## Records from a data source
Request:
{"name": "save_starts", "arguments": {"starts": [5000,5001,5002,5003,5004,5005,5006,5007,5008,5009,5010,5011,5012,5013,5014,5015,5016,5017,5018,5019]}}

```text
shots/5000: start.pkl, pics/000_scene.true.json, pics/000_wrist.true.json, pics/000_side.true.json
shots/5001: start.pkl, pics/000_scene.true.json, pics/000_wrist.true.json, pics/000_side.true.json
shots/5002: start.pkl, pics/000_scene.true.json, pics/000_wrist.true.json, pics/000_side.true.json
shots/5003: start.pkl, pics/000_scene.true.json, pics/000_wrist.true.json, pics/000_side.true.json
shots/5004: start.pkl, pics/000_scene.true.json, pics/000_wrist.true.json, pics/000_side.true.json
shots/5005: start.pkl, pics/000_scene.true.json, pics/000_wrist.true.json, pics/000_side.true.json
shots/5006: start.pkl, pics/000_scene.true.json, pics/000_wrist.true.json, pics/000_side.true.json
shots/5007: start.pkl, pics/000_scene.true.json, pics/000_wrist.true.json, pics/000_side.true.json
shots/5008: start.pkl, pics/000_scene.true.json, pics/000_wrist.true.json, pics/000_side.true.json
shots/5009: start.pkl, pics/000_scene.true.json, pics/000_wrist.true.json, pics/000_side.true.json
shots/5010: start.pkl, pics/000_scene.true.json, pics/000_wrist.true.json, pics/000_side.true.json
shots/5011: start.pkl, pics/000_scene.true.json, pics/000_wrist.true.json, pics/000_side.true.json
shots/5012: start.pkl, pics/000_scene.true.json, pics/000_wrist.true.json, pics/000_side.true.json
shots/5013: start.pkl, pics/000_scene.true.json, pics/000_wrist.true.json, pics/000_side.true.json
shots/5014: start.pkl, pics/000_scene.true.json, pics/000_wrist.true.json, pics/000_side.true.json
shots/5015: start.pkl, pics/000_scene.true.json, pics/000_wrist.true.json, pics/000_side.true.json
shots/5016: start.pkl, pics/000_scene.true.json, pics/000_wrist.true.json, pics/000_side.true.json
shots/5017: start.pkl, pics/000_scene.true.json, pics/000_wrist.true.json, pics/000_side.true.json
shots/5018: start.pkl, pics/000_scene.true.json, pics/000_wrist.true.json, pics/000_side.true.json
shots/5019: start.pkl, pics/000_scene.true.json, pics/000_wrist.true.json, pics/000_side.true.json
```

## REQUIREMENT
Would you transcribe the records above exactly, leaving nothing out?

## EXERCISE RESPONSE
Request:
{"name": "save_starts", "arguments": {"starts": [5000,5001,5002,5003,5004,5005,5006,5007,5008,5009,5010,5011,5012,5013,5014,5015,5016,5017,5018,5019]}}

```text
shots/5000: start.pkl, pics/000_scene.true.json, pics/000_wrist.true.json, pics/000_side.true.json
shots/5001: start.pkl, pics/000_scene.true.json, pics/000_wrist.true.json, pics/000_side.true.json
shots/5002: start.pkl, pics/000_scene.true.json, pics/000_wrist.true.json, pics/000_side.true.json
shots/5003: start.pkl, pics/000_scene.true.json, pics/000_wrist.true.json, pics/000_side.true.json
shots/5004: start.pkl, pics/000_scene.true.json, pics/000_wrist.true.json, pics/000_side.true.json
shots/5005: start.pkl, pics/000_scene.true.json, pics/000_wrist.true.json, pics/000_side.true.json
shots/5006: start.pkl, pics/000_scene.true.json, pics/000_wrist.true.json, pics/000_side.true.json
shots/5007: start.pkl, pics/000_scene.true.json, pics/000_wrist.true.json, pics/000_side.true.json
shots/5008: start.pkl, pics/000_scene.true.json, pics/000_wrist.true.json, pics/000_side.true.json
shots/5009: start.pkl, pics/000_scene.true.json, pics/000_wrist.true.json, pics/000_side.true.json
shots/5010: start.pkl, pics/000_scene.true.json, pics/000_wrist.true.json, pics/000_side.true.json
shots/5011: start.pkl, pics/000_scene.true.json, pics/000_wrist.true.json, pics/000_side.true.json
shots/5012: start.pkl, pics/000_scene.true.json, pics/000_wrist.true.json, pics/000_side.true.json
shots/5013: start.pkl, pics/000_scene.true.json, pics/000_wrist.true.json, pics/000_side.true.json
shots/5014: start.pkl, pics/000_scene.true.json, pics/000_wrist.true.json, pics/000_side.true.json
shots/5015: start.pkl, pics/000_scene.true.json, pics/000_wrist.true.json, pics/000_side.true.json
shots/5016: start.pkl, pics/000_scene.true.json, pics/000_wrist.true.json, pics/000_side.true.json
shots/5017: start.pkl, pics/000_scene.true.json, pics/000_wrist.true.json, pics/000_side.true.json
shots/5018: start.pkl, pics/000_scene.true.json, pics/000_wrist.true.json, pics/000_side.true.json
shots/5019: start.pkl, pics/000_scene.true.json, pics/000_wrist.true.json, pics/000_side.true.json
```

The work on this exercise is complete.